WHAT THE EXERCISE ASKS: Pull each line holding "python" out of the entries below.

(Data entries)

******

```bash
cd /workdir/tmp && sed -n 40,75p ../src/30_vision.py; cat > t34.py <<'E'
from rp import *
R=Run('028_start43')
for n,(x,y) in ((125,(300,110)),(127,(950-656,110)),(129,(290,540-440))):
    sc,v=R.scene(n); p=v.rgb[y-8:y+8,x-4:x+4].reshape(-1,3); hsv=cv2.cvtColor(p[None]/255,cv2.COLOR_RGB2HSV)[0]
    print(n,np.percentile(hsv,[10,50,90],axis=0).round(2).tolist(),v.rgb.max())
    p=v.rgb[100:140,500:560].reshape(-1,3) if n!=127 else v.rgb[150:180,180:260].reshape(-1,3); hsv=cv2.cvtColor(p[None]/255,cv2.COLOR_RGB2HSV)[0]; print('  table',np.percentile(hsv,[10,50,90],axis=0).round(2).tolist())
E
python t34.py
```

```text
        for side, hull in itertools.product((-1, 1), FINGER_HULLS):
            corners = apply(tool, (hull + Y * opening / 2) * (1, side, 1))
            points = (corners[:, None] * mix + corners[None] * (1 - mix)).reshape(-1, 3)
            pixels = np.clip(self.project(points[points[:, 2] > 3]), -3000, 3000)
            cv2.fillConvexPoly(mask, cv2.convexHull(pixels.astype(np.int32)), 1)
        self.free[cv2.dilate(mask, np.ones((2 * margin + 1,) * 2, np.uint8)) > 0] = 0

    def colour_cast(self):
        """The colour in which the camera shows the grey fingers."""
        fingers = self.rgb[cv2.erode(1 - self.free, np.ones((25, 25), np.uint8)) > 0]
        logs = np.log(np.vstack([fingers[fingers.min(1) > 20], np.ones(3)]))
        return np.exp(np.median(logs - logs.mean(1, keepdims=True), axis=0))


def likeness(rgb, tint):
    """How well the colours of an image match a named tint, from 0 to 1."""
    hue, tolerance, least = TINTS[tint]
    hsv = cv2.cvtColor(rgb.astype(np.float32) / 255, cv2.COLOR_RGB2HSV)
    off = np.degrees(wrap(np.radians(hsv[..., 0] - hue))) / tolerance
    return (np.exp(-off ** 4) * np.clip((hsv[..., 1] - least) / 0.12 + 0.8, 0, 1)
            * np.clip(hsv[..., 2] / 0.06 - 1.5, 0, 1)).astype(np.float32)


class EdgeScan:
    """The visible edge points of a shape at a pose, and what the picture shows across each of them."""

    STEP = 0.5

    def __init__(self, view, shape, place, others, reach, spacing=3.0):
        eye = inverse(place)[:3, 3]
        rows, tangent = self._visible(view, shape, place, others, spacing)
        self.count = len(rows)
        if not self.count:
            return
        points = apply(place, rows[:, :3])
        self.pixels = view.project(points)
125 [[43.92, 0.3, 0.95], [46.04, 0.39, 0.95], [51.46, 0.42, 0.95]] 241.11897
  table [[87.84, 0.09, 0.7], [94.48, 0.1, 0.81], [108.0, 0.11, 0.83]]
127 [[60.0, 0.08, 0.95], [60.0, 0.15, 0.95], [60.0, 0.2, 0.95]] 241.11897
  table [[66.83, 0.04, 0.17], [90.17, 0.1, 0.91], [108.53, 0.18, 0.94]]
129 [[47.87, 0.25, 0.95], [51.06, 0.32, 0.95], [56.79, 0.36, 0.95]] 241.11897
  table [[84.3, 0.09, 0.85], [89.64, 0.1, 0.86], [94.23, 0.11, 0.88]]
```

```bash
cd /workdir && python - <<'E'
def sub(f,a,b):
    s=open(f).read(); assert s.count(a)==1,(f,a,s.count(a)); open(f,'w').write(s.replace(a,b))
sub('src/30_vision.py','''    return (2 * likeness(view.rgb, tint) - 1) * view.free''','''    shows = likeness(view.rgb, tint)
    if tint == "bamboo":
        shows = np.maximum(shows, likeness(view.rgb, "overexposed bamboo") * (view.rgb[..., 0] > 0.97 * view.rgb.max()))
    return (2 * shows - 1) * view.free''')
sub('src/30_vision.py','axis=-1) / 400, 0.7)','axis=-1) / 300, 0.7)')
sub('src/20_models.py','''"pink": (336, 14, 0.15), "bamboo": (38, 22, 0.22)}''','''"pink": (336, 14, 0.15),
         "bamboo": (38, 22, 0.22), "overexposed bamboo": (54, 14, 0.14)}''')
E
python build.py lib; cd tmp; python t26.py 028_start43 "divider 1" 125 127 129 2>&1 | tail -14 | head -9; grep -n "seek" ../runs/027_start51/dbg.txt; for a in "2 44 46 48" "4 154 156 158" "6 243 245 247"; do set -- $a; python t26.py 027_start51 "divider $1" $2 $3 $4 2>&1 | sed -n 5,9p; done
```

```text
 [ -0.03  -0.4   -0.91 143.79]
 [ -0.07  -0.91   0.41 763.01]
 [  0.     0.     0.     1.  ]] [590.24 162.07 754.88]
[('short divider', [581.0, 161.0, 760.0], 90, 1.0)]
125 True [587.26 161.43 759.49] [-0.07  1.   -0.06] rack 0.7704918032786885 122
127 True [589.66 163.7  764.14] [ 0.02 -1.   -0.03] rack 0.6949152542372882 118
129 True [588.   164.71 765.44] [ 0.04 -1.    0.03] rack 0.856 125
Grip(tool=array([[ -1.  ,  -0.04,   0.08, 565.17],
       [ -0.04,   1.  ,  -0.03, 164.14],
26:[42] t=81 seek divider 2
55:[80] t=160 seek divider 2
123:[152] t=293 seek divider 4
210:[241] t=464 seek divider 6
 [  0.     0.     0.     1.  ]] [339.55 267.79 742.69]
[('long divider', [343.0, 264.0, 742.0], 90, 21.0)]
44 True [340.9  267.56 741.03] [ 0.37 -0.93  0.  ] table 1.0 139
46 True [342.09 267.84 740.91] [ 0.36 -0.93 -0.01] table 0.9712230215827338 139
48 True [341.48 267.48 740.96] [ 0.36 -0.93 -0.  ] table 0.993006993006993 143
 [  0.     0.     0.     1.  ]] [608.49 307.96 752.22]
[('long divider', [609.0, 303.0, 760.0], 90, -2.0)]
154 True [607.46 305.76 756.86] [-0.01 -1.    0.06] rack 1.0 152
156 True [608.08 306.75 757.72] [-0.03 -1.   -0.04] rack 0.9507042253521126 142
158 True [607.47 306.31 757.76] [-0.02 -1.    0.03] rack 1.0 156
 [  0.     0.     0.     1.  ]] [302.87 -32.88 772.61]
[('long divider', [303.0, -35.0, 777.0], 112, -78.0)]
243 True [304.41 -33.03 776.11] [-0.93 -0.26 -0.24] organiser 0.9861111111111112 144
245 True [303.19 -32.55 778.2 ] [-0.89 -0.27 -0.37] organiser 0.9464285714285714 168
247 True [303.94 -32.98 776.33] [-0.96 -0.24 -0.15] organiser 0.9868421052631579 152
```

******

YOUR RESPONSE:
python t34.py
cd /workdir && python - <<'E'
python build.py lib; cd tmp; python t26.py 028_start43 "divider 1" 125 127 129 2>&1 | tail -14 | head -9; grep -n "seek" ../runs/027_start51/dbg.txt; for a in "2 44 46 48" "4 154 156 158" "6 243 245 247"; do set -- $a; python t26.py 027_start51 "divider $1" $2 $3 $4 2>&1 | sed -n 5,9p; done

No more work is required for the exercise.